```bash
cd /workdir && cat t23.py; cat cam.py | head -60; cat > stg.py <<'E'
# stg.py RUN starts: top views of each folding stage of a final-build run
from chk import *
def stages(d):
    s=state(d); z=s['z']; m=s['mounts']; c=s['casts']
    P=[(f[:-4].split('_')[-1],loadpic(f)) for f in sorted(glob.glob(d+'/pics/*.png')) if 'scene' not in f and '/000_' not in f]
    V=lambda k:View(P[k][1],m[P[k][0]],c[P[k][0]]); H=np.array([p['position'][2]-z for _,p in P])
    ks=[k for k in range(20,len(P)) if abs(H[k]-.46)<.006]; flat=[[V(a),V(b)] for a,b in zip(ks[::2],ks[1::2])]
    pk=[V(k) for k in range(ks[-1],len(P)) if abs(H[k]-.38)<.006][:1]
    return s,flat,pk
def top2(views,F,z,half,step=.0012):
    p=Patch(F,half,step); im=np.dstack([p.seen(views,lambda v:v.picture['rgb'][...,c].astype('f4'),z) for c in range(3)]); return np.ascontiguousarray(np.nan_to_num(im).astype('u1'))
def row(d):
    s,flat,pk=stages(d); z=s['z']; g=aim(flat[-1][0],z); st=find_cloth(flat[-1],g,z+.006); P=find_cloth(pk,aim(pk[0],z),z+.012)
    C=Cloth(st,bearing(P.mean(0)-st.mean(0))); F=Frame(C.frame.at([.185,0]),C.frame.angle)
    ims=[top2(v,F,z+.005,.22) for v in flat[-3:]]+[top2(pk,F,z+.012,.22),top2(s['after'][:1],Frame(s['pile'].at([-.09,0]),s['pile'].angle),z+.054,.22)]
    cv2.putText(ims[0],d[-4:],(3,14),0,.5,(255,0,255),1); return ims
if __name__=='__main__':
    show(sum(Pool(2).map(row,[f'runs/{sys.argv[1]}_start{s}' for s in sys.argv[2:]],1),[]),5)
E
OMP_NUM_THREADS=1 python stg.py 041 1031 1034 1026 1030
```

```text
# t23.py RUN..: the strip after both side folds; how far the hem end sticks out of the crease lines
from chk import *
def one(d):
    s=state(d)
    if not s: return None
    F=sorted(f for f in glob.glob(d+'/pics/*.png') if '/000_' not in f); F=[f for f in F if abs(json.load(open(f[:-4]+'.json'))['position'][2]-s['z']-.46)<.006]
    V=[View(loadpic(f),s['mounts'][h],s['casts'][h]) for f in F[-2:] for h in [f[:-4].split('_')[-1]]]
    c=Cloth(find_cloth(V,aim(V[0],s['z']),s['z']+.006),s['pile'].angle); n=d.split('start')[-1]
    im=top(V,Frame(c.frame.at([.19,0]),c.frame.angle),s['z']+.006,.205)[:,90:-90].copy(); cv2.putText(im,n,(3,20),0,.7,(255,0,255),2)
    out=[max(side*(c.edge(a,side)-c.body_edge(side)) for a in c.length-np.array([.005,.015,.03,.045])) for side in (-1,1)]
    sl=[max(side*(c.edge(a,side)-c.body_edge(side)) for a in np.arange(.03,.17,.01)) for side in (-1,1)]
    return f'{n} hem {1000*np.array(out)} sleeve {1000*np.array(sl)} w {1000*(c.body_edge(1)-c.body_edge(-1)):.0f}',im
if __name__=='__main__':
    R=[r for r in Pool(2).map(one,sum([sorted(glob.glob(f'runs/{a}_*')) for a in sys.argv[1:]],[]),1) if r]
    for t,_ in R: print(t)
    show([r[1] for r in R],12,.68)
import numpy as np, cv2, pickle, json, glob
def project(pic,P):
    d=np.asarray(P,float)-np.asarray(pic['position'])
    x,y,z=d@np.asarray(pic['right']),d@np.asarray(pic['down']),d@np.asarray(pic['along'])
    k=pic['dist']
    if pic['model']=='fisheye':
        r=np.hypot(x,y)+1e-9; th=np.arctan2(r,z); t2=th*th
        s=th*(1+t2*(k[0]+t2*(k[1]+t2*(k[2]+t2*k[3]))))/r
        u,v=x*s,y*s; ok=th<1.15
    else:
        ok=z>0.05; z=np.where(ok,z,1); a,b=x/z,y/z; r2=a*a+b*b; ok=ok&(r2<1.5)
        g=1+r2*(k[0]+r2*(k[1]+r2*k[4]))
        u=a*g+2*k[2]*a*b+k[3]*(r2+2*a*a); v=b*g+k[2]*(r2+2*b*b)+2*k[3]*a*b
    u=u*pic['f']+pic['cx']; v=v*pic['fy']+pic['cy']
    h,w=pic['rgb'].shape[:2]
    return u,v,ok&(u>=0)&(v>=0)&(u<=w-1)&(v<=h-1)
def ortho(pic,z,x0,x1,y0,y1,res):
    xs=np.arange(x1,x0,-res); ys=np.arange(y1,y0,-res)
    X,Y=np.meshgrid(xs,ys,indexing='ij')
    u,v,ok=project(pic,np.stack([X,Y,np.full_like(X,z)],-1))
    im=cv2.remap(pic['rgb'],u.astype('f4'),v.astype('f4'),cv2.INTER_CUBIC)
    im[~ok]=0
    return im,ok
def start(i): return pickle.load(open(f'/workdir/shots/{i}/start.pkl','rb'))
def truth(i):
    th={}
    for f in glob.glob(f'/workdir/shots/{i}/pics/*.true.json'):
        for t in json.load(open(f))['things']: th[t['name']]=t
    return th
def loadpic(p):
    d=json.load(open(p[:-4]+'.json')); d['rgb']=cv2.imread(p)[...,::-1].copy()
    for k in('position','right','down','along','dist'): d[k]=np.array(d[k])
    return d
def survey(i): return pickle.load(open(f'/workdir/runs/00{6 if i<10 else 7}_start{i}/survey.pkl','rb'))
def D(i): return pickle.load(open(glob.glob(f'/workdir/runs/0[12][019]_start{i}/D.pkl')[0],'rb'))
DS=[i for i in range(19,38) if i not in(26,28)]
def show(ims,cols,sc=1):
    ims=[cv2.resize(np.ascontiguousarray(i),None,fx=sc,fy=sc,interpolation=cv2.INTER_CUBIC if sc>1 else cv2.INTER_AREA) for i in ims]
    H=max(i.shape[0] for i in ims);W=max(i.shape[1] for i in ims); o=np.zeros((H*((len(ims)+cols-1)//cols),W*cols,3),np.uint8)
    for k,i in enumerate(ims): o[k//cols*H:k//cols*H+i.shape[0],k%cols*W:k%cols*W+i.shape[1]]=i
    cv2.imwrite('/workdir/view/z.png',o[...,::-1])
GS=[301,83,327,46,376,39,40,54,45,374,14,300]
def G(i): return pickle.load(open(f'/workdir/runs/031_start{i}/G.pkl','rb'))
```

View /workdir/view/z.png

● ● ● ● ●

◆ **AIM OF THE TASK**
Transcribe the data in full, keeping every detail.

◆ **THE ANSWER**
```bash
cd /workdir && cat t23.py; cat cam.py | head -60; cat > stg.py <<'E'
# stg.py RUN starts: top views of each folding stage of a final-build run
from chk import *
def stages(d):
    s=state(d); z=s['z']; m=s['mounts']; c=s['casts']
    P=[(f[:-4].split('_')[-1],loadpic(f)) for f in sorted(glob.glob(d+'/pics/*.png')) if 'scene' not in f and '/000_' not in f]
    V=lambda k:View(P[k][1],m[P[k][0]],c[P[k][0]]); H=np.array([p['position'][2]-z for _,p in P])
    ks=[k for k in range(20,len(P)) if abs(H[k]-.46)<.006]; flat=[[V(a),V(b)] for a,b in zip(ks[::2],ks[1::2])]
    pk=[V(k) for k in range(ks[-1],len(P)) if abs(H[k]-.38)<.006][:1]
    return s,flat,pk
def top2(views,F,z,half,step=.0012):
    p=Patch(F,half,step); im=np.dstack([p.seen(views,lambda v:v.picture['rgb'][...,c].astype('f4'),z) for c in range(3)]); return np.ascontiguousarray(np.nan_to_num(im).astype('u1'))
def row(d):
    s,flat,pk=stages(d); z=s['z']; g=aim(flat[-1][0],z); st=find_cloth(flat[-1],g,z+.006); P=find_cloth(pk,aim(pk[0],z),z+.012)
    C=Cloth(st,bearing(P.mean(0)-st.mean(0))); F=Frame(C.frame.at([.185,0]),C.frame.angle)
    ims=[top2(v,F,z+.005,.22) for v in flat[-3:]]+[top2(pk,F,z+.012,.22),top2(s['after'][:1],Frame(s['pile'].at([-.09,0]),s['pile'].angle),z+.054,.22)]
    cv2.putText(ims[0],d[-4:],(3,14),0,.5,(255,0,255),1); return ims
if __name__=='__main__':
    show(sum(Pool(2).map(row,[f'runs/{sys.argv[1]}_start{s}' for s in sys.argv[2:]],1),[]),5)
E
OMP_NUM_THREADS=1 python stg.py 041 1031 1034 1026 1030
```

```text
# t23.py RUN..: the strip after both side folds; how far the hem end sticks out of the crease lines
from chk import *
def one(d):
    s=state(d)
    if not s: return None
    F=sorted(f for f in glob.glob(d+'/pics/*.png') if '/000_' not in f); F=[f for f in F if abs(json.load(open(f[:-4]+'.json'))['position'][2]-s['z']-.46)<.006]
    V=[View(loadpic(f),s['mounts'][h],s['casts'][h]) for f in F[-2:] for h in [f[:-4].split('_')[-1]]]
    c=Cloth(find_cloth(V,aim(V[0],s['z']),s['z']+.006),s['pile'].angle); n=d.split('start')[-1]
    im=top(V,Frame(c.frame.at([.19,0]),c.frame.angle),s['z']+.006,.205)[:,90:-90].copy(); cv2.putText(im,n,(3,20),0,.7,(255,0,255),2)
    out=[max(side*(c.edge(a,side)-c.body_edge(side)) for a in c.length-np.array([.005,.015,.03,.045])) for side in (-1,1)]
    sl=[max(side*(c.edge(a,side)-c.body_edge(side)) for a in np.arange(.03,.17,.01)) for side in (-1,1)]
    return f'{n} hem {1000*np.array(out)} sleeve {1000*np.array(sl)} w {1000*(c.body_edge(1)-c.body_edge(-1)):.0f}',im
if __name__=='__main__':
    R=[r for r in Pool(2).map(one,sum([sorted(glob.glob(f'runs/{a}_*')) for a in sys.argv[1:]],[]),1) if r]
    for t,_ in R: print(t)
    show([r[1] for r in R],12,.68)
import numpy as np, cv2, pickle, json, glob
def project(pic,P):
    d=np.asarray(P,float)-np.asarray(pic['position'])
    x,y,z=d@np.asarray(pic['right']),d@np.asarray(pic['down']),d@np.asarray(pic['along'])
    k=pic['dist']
    if pic['model']=='fisheye':
        r=np.hypot(x,y)+1e-9; th=np.arctan2(r,z); t2=th*th
        s=th*(1+t2*(k[0]+t2*(k[1]+t2*(k[2]+t2*k[3]))))/r
        u,v=x*s,y*s; ok=th<1.15
    else:
        ok=z>0.05; z=np.where(ok,z,1); a,b=x/z,y/z; r2=a*a+b*b; ok=ok&(r2<1.5)
        g=1+r2*(k[0]+r2*(k[1]+r2*k[4]))
        u=a*g+2*k[2]*a*b+k[3]*(r2+2*a*a); v=b*g+k[2]*(r2+2*b*b)+2*k[3]*a*b
    u=u*pic['f']+pic['cx']; v=v*pic['fy']+pic['cy']
    h,w=pic['rgb'].shape[:2]
    return u,v,ok&(u>=0)&(v>=0)&(u<=w-1)&(v<=h-1)
def ortho(pic,z,x0,x1,y0,y1,res):
    xs=np.arange(x1,x0,-res); ys=np.arange(y1,y0,-res)
    X,Y=np.meshgrid(xs,ys,indexing='ij')
    u,v,ok=project(pic,np.stack([X,Y,np.full_like(X,z)],-1))
    im=cv2.remap(pic['rgb'],u.astype('f4'),v.astype('f4'),cv2.INTER_CUBIC)
    im[~ok]=0
    return im,ok
def start(i): return pickle.load(open(f'/workdir/shots/{i}/start.pkl','rb'))
def truth(i):
    th={}
    for f in glob.glob(f'/workdir/shots/{i}/pics/*.true.json'):
        for t in json.load(open(f))['things']: th[t['name']]=t
    return th
def loadpic(p):
    d=json.load(open(p[:-4]+'.json')); d['rgb']=cv2.imread(p)[...,::-1].copy()
    for k in('position','right','down','along','dist'): d[k]=np.array(d[k])
    return d
def survey(i): return pickle.load(open(f'/workdir/runs/00{6 if i<10 else 7}_start{i}/survey.pkl','rb'))
def D(i): return pickle.load(open(glob.glob(f'/workdir/runs/0[12][019]_start{i}/D.pkl')[0],'rb'))
DS=[i for i in range(19,38) if i not in(26,28)]
def show(ims,cols,sc=1):
    ims=[cv2.resize(np.ascontiguousarray(i),None,fx=sc,fy=sc,interpolation=cv2.INTER_CUBIC if sc>1 else cv2.INTER_AREA) for i in ims]
    H=max(i.shape[0] for i in ims);W=max(i.shape[1] for i in ims); o=np.zeros((H*((len(ims)+cols-1)//cols),W*cols,3),np.uint8)
    for k,i in enumerate(ims): o[k//cols*H:k//cols*H+i.shape[0],k%cols*W:k%cols*W+i.shape[1]]=i
    cv2.imwrite('/workdir/view/z.png',o[...,::-1])
GS=[301,83,327,46,376,39,40,54,45,374,14,300]
def G(i): return pickle.load(open(f'/workdir/runs/031_start{i}/G.pkl','rb'))
```

View /workdir/view/z.png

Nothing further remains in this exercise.